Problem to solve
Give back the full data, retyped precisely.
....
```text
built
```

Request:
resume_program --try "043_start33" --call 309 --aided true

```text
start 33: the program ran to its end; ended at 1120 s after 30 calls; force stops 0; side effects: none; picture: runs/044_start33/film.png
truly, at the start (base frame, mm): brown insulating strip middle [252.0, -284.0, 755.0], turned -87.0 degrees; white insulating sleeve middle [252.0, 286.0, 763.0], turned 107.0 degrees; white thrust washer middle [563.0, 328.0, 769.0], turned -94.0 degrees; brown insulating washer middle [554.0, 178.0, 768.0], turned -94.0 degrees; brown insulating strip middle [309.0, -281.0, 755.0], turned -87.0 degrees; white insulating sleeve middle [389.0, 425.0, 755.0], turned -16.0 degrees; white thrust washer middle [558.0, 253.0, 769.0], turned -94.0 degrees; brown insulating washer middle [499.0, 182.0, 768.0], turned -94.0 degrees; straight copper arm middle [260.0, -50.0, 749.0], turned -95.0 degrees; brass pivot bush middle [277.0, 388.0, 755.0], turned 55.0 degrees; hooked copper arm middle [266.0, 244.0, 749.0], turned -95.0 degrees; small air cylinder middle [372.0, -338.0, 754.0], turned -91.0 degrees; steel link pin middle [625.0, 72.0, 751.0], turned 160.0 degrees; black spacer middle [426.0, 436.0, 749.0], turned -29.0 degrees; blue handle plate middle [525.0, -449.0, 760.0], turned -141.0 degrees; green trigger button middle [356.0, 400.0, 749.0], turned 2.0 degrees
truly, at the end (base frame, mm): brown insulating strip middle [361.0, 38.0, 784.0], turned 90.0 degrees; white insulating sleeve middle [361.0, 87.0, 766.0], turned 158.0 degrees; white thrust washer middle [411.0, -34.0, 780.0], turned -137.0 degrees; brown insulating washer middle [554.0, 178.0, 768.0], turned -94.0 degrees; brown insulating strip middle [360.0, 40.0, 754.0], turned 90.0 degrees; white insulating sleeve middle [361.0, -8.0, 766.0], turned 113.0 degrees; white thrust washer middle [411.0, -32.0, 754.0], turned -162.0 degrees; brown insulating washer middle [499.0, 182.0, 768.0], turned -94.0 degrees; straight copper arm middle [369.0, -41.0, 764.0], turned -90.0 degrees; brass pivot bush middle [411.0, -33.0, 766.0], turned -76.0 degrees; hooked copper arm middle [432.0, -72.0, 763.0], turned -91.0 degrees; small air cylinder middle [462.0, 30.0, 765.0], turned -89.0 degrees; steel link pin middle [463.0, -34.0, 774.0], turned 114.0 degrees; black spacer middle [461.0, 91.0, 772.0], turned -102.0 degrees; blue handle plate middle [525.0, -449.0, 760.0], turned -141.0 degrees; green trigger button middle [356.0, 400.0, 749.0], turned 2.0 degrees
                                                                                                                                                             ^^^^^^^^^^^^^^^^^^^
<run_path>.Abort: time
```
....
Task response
```text
built
```

Request:
resume_program --try "043_start33" --call 309 --aided true

```text
start 33: the program ran to its end; ended at 1120 s after 30 calls; force stops 0; side effects: none; picture: runs/044_start33/film.png
truly, at the start (base frame, mm): brown insulating strip middle [252.0, -284.0, 755.0], turned -87.0 degrees; white insulating sleeve middle [252.0, 286.0, 763.0], turned 107.0 degrees; white thrust washer middle [563.0, 328.0, 769.0], turned -94.0 degrees; brown insulating washer middle [554.0, 178.0, 768.0], turned -94.0 degrees; brown insulating strip middle [309.0, -281.0, 755.0], turned -87.0 degrees; white insulating sleeve middle [389.0, 425.0, 755.0], turned -16.0 degrees; white thrust washer middle [558.0, 253.0, 769.0], turned -94.0 degrees; brown insulating washer middle [499.0, 182.0, 768.0], turned -94.0 degrees; straight copper arm middle [260.0, -50.0, 749.0], turned -95.0 degrees; brass pivot bush middle [277.0, 388.0, 755.0], turned 55.0 degrees; hooked copper arm middle [266.0, 244.0, 749.0], turned -95.0 degrees; small air cylinder middle [372.0, -338.0, 754.0], turned -91.0 degrees; steel link pin middle [625.0, 72.0, 751.0], turned 160.0 degrees; black spacer middle [426.0, 436.0, 749.0], turned -29.0 degrees; blue handle plate middle [525.0, -449.0, 760.0], turned -141.0 degrees; green trigger button middle [356.0, 400.0, 749.0], turned 2.0 degrees
truly, at the end (base frame, mm): brown insulating strip middle [361.0, 38.0, 784.0], turned 90.0 degrees; white insulating sleeve middle [361.0, 87.0, 766.0], turned 158.0 degrees; white thrust washer middle [411.0, -34.0, 780.0], turned -137.0 degrees; brown insulating washer middle [554.0, 178.0, 768.0], turned -94.0 degrees; brown insulating strip middle [360.0, 40.0, 754.0], turned 90.0 degrees; white insulating sleeve middle [361.0, -8.0, 766.0], turned 113.0 degrees; white thrust washer middle [411.0, -32.0, 754.0], turned -162.0 degrees; brown insulating washer middle [499.0, 182.0, 768.0], turned -94.0 degrees; straight copper arm middle [369.0, -41.0, 764.0], turned -90.0 degrees; brass pivot bush middle [411.0, -33.0, 766.0], turned -76.0 degrees; hooked copper arm middle [432.0, -72.0, 763.0], turned -91.0 degrees; small air cylinder middle [462.0, 30.0, 765.0], turned -89.0 degrees; steel link pin middle [463.0, -34.0, 774.0], turned 114.0 degrees; black spacer middle [461.0, 91.0, 772.0], turned -102.0 degrees; blue handle plate middle [525.0, -449.0, 760.0], turned -141.0 degrees; green trigger button middle [356.0, 400.0, 749.0], turned 2.0 degrees
                                                                                                                                                             ^^^^^^^^^^^^^^^^^^^
<run_path>.Abort: time
```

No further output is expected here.